Insuring against a range of potentially disastrous events – not just natural disasters – is essential for PCOs, according to Jason Holmes, of H2 Insurance Solutions.
“What can you do to protect the financial investment of your client in the case of, for example, a fire at the venue you have booked?” he asked delegates at the PCO Association conference.
With the recent history of so many natural disasters – the Black Saturday bushfires in Victoria, earthquakes in Christchurch and Japan, floods and cyclones in Queensland, hurricanes in the United States and floods in Thailand – PCOs should be thinking of how to best protect themselves and their clients if the worst happens.
Potential risks include damaged venues, gas leaks, death or serious workplace injury, airport closures because of bad weather, adverse weather at outdoor venues (including marquees) and the non-appearance of key speakers for your client’s conference. Circumstances may also prevent overseas delegates from getting to the conference.

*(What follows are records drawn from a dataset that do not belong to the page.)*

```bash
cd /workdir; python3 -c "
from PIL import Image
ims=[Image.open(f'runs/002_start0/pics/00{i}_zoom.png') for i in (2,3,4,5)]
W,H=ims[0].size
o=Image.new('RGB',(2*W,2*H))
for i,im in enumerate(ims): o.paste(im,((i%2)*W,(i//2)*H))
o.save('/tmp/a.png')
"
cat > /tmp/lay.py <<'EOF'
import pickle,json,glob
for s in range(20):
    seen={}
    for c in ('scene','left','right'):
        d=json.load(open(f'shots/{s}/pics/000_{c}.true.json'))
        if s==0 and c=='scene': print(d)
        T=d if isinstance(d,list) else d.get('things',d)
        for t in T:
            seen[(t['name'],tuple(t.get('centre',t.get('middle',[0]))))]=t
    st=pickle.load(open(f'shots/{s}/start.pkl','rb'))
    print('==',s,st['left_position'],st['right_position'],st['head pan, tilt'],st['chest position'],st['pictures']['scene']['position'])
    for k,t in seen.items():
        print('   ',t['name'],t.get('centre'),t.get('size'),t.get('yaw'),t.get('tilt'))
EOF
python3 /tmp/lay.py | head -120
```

Holmes said other issues include communicable diseases such as bird flu or SARS also need to be considered, and insurance cover for terrorism events is also being asked about more and more.
He said PCOs should make their clients aware of the need for insurance, assess the risk and establish how high it is, then decide whether to accept that risk or to insure against it.
The next decision is how much to insure for, whether that is gross revenue, costs and expenses or net profit. The minimum should be insurance for full costs and expenses, he said.
PCO businesses need professional indemnity, public liability, business package (property theft, vehicles) and general property (laptops etc) insurance, he said. All PCOs should at least have liability insurance so they are not responsible for something that is the responsibility of the conference owner or promoter.
“Insurance does matter,” he told delegates. “Protect the finances of your conference and make sure your client knows it.”